El manicomio ya no está hecho de correas, muros, barrotes, cerrojos. Se ha vuelto indefinido, invisible, se ha trasladado directamente a la mente, a las vías neurotransmisoras que regulan el pensamiento. El verdadero manicomio hoy son los psicofármacos. Estamos en presencia de una inquietante mutación antropológica: los psiquiatras y las empresas farmacéuticas ya no se limitan a curar a los enfermos, también pretenden curar a los sanos. Duelo, tristeza, rabia, timidez, falta de atención, ya no se consideran estados de ánimo fisiológicos, sino patologías que hay que curar con el medicamento adecuado.
El manicomio químico lleva a cabo una crítica severa de los dogmas principales de la psiquiatría “moderna”, empezando por el diagnóstico, esto es, la urgencia burocrática de considerar cualquier malestar psíquico como “enfermedad”, y la consiguiente e inevitable prescripción de un medicamento. Y cuando ya los medicamentos no bastan, vuelve el uso oculto de las correas y del electroshock.
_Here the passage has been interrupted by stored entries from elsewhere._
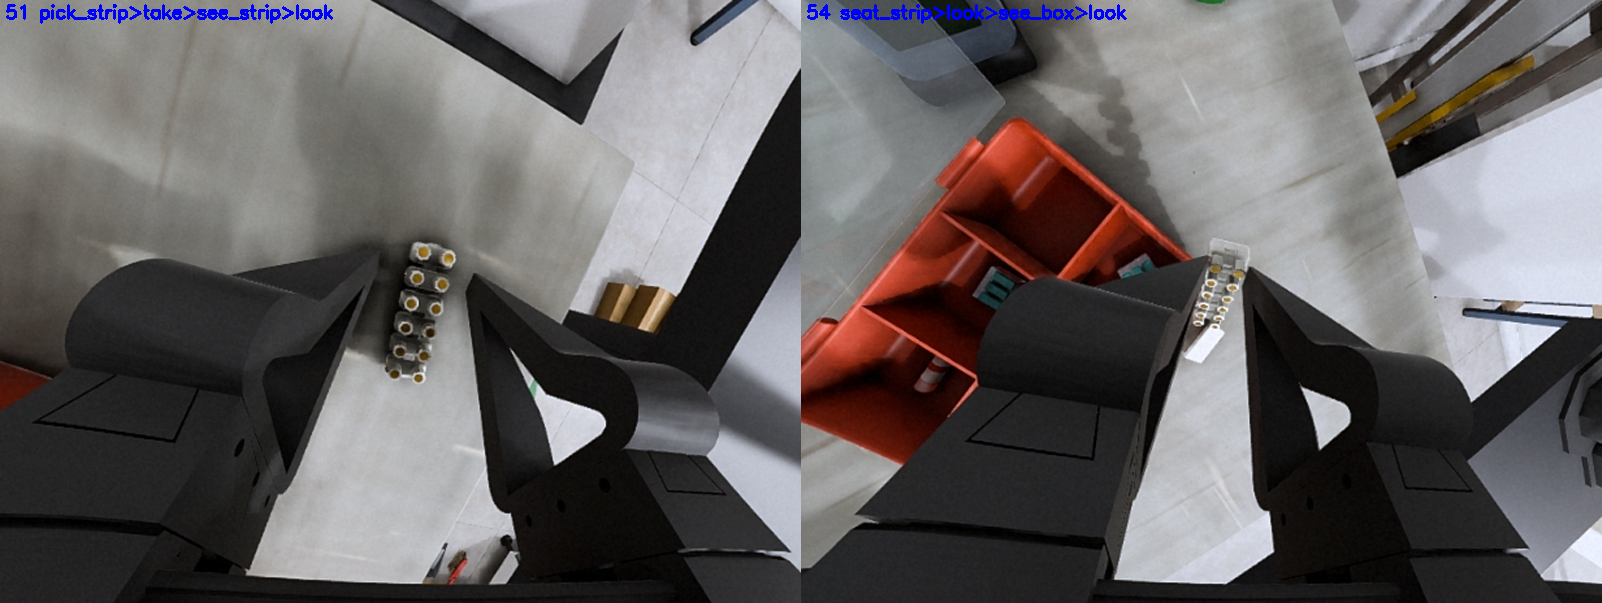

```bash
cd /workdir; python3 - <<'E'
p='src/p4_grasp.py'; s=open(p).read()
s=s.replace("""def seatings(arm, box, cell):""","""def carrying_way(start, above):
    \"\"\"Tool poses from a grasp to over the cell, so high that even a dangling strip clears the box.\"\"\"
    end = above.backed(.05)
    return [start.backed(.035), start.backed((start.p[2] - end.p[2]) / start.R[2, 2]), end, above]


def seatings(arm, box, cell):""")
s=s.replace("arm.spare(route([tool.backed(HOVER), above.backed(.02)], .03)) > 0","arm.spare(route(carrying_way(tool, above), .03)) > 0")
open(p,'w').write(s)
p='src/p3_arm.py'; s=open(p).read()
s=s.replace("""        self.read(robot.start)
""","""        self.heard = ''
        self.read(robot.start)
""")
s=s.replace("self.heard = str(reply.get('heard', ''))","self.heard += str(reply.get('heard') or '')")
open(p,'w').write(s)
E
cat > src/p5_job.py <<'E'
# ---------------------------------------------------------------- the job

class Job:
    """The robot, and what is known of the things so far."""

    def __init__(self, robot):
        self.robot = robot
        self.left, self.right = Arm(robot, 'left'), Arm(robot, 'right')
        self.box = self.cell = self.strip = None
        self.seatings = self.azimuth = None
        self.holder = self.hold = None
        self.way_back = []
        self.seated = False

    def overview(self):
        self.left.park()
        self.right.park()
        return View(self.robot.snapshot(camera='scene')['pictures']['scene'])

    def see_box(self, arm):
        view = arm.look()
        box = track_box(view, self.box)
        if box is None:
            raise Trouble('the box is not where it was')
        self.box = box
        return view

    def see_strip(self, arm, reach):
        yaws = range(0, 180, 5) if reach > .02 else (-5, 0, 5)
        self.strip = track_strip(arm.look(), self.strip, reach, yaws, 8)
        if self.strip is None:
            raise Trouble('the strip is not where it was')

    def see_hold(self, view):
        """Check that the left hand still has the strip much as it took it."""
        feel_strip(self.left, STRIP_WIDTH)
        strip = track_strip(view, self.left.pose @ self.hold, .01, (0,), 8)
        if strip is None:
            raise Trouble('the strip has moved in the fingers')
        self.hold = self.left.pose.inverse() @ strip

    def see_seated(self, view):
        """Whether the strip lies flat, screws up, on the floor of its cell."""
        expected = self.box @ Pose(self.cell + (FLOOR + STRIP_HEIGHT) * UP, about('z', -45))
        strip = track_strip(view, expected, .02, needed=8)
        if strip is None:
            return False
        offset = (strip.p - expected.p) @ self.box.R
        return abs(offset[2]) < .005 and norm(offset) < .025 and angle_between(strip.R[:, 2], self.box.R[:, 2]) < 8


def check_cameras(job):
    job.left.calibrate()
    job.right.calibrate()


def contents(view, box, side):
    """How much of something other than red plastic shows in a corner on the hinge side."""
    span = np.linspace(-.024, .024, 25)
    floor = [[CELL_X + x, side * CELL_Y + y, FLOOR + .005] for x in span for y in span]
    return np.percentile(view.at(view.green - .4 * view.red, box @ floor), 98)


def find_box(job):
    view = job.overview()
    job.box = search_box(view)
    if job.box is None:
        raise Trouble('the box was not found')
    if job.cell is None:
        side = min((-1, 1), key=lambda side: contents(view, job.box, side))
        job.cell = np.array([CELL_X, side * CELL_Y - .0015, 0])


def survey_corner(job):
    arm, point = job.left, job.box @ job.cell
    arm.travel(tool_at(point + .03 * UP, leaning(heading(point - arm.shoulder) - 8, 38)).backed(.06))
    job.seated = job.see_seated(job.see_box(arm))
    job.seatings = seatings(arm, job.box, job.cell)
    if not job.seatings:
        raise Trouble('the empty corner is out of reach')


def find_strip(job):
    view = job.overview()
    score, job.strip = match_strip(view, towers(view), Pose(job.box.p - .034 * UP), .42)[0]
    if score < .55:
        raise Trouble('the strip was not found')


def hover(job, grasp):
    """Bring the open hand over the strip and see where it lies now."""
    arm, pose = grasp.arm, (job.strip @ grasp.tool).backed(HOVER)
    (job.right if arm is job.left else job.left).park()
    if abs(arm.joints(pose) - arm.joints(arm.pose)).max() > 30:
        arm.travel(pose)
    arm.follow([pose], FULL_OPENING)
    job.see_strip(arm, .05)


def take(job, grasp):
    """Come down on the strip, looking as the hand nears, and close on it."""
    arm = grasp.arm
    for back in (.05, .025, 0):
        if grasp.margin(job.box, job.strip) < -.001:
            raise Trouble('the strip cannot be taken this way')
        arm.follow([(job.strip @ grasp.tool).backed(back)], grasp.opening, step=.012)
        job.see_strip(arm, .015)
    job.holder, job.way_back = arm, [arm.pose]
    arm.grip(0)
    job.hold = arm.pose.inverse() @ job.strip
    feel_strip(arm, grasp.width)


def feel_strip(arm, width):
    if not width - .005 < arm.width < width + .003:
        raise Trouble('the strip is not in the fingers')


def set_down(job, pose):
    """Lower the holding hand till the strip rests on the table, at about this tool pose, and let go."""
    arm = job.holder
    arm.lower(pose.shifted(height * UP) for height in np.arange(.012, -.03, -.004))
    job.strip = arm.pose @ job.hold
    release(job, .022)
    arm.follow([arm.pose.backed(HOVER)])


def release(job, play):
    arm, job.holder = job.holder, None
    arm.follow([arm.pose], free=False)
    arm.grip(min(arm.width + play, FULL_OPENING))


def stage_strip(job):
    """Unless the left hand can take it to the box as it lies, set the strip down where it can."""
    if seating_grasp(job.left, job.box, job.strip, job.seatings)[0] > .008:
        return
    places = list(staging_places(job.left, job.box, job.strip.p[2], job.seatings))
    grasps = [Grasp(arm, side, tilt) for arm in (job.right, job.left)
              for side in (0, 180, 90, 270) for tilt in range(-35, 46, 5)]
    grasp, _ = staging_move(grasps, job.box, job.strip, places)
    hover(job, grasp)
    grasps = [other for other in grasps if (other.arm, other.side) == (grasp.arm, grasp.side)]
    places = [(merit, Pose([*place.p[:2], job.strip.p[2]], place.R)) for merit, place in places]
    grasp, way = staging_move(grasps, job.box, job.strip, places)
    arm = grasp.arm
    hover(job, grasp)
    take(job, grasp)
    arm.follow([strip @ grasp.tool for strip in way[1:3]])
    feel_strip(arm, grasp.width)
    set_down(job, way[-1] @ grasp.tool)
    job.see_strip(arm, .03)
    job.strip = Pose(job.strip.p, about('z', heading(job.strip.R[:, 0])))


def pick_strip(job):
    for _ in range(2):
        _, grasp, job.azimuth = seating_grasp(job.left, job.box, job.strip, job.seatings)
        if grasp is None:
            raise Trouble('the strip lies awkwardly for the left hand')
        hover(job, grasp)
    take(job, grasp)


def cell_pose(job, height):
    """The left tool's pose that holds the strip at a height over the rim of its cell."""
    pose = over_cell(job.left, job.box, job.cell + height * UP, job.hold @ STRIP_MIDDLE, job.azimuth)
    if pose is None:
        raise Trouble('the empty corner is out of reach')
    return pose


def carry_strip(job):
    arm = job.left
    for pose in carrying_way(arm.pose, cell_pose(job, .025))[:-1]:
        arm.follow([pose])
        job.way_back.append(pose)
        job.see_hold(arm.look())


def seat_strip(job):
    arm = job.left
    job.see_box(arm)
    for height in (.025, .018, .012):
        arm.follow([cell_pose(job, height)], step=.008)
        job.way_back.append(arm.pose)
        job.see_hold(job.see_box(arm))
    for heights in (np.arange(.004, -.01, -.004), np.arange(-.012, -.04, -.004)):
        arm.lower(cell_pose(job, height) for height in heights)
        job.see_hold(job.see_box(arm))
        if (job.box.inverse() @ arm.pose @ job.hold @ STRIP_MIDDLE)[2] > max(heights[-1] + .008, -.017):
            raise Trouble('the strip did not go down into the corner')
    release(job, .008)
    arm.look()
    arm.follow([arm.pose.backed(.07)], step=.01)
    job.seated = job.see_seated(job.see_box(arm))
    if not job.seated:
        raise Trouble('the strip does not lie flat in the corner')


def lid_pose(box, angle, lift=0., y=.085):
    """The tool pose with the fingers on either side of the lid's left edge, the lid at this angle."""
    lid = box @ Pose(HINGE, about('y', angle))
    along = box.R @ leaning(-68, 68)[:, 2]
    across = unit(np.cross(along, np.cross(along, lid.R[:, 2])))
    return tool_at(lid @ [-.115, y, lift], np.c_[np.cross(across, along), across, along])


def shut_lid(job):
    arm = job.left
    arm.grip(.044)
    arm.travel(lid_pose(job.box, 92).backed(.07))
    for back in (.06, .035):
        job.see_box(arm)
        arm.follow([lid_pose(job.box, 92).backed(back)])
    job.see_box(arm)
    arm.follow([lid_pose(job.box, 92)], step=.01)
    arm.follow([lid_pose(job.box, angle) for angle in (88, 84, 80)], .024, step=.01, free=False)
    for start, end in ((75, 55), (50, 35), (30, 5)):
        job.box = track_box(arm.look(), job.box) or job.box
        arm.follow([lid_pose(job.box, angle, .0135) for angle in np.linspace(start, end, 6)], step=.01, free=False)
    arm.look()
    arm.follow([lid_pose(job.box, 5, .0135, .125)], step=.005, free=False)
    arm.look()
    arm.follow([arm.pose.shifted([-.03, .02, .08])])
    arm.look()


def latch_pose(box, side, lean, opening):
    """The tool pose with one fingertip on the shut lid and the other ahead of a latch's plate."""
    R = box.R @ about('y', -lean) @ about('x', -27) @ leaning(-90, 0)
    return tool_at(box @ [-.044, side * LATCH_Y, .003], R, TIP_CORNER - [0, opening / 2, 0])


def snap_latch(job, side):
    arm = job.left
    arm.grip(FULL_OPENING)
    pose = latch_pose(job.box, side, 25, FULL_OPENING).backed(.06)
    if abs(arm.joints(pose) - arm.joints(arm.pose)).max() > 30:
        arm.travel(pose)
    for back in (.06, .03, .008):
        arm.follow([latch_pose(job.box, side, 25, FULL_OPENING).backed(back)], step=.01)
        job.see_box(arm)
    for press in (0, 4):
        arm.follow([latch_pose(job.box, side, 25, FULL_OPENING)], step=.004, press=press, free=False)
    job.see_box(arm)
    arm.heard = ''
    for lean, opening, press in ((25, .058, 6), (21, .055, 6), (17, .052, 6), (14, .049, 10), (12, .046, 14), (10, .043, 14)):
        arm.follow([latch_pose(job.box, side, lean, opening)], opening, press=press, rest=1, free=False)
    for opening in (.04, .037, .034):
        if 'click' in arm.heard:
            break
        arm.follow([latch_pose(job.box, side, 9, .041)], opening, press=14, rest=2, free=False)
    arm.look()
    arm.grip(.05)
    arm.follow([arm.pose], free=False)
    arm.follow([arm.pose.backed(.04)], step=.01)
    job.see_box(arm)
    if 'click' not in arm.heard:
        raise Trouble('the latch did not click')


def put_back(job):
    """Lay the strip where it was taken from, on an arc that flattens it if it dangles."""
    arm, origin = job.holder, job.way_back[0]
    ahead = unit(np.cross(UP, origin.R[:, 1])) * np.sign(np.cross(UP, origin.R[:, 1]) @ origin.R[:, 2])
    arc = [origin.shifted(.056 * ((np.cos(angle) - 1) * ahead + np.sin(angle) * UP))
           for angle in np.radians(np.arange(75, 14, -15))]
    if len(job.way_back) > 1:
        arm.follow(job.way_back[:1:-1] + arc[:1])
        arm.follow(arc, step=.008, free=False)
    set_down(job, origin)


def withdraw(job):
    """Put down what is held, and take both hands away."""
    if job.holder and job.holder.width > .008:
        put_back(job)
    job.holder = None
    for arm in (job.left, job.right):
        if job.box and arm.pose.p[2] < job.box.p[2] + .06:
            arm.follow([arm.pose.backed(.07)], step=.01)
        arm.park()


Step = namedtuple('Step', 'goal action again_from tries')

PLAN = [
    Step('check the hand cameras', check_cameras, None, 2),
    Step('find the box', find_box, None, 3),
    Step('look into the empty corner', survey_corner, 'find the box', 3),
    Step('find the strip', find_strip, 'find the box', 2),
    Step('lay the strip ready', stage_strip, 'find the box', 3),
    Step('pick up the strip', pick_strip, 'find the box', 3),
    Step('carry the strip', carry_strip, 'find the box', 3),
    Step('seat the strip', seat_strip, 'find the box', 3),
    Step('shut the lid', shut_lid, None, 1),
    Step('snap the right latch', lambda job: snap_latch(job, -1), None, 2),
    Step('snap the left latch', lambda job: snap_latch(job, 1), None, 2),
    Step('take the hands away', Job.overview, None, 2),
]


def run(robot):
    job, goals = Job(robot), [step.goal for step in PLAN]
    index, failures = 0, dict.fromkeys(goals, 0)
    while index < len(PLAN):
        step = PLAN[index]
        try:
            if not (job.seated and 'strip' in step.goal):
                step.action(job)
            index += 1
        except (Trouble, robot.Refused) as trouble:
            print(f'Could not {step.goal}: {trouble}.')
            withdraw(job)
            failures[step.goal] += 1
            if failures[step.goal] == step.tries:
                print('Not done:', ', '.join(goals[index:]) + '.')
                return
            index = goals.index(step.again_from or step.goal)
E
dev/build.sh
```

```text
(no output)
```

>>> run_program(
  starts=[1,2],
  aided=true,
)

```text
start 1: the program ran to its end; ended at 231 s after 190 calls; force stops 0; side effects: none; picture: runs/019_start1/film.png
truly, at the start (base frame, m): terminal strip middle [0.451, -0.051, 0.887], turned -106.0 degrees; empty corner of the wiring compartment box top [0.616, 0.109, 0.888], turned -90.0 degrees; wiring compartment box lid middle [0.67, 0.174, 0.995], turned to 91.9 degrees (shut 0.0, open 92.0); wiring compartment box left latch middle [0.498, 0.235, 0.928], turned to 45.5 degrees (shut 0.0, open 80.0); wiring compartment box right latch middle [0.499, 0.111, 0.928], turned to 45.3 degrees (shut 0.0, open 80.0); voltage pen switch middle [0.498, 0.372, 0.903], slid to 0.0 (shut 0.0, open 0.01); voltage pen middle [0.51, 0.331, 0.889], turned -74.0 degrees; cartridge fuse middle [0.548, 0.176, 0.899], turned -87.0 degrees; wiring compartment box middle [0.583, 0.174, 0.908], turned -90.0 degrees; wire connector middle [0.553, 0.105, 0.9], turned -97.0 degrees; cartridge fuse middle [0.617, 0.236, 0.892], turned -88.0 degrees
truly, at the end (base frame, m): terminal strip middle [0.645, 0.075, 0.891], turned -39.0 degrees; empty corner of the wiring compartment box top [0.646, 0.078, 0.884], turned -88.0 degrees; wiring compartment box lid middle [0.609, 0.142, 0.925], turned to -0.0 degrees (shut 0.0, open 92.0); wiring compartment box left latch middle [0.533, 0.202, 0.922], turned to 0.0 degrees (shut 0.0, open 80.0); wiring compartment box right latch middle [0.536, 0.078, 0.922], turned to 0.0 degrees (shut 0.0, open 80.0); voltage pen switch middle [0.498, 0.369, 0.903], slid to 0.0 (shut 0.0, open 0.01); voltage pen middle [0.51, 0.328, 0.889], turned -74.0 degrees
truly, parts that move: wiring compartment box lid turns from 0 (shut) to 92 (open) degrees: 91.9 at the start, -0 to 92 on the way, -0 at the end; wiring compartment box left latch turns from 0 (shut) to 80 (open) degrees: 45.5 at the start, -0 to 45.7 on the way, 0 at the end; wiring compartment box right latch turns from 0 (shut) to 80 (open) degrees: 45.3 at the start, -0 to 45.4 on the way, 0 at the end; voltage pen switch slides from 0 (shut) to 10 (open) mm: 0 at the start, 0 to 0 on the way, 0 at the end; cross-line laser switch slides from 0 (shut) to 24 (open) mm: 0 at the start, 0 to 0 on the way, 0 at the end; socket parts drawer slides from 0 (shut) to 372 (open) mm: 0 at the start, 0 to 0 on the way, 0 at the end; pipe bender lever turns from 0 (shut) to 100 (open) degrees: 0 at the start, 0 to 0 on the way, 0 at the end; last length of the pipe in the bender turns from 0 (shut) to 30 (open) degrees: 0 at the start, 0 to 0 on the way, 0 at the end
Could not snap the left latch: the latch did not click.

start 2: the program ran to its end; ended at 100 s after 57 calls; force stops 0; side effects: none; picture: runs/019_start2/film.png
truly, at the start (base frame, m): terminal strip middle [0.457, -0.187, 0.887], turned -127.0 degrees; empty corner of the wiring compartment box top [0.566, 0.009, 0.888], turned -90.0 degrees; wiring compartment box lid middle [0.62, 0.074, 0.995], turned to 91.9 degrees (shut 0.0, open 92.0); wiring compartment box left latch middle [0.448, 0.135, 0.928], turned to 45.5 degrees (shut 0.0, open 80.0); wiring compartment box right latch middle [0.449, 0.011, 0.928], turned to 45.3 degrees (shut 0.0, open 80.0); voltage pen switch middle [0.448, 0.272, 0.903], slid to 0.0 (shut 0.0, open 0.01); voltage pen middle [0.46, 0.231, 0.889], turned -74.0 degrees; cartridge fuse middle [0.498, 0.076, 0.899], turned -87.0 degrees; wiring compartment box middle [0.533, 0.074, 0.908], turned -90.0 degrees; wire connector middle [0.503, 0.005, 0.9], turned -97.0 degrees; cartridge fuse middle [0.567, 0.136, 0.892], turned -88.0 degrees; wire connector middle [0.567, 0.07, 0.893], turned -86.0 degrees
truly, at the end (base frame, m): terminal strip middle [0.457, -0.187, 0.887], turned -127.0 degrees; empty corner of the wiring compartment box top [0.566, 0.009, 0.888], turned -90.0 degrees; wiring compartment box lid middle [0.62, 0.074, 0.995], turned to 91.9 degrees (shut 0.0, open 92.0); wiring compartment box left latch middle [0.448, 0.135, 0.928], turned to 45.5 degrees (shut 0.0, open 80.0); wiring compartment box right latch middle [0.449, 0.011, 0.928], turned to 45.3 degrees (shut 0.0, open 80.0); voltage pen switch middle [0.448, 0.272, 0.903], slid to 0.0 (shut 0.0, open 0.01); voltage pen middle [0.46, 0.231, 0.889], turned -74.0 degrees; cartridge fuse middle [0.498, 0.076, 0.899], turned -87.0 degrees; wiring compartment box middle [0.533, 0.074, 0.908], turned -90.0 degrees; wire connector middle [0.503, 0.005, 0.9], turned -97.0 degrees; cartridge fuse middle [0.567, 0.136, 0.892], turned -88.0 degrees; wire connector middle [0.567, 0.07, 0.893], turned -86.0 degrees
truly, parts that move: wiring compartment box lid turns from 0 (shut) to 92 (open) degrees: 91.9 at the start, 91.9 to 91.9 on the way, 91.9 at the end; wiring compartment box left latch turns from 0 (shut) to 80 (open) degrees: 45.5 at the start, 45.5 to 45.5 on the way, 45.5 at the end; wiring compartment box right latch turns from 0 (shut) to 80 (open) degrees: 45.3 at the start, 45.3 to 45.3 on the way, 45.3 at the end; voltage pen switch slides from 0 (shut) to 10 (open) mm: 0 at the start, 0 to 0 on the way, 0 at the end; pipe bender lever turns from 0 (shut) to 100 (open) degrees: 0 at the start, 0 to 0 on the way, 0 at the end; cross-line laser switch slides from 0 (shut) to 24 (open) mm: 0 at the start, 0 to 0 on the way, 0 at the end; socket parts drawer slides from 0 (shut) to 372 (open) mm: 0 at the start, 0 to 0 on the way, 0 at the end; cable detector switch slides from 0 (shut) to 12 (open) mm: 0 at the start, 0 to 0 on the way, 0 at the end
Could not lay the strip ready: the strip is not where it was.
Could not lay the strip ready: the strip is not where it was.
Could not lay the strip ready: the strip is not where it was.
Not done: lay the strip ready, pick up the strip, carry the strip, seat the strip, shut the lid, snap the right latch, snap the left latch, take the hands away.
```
Este es el nuevo manicomio, menos visible, más discreto: diagnóstico y psicofármacos dominan la escena.
A partir de sus experiencias de “psiquiatra recalcitrante” el autor reconstruye los pasajes principales que nos han llevado a la era de la psiquiatría química, así como a un “uso cosmético de los medicamentos”, simplemente para mejorar el propio estado y para sentirse “más en forma” incrementando prestaciones de un mundo hipercompetitivo que impone performances más y más arduas.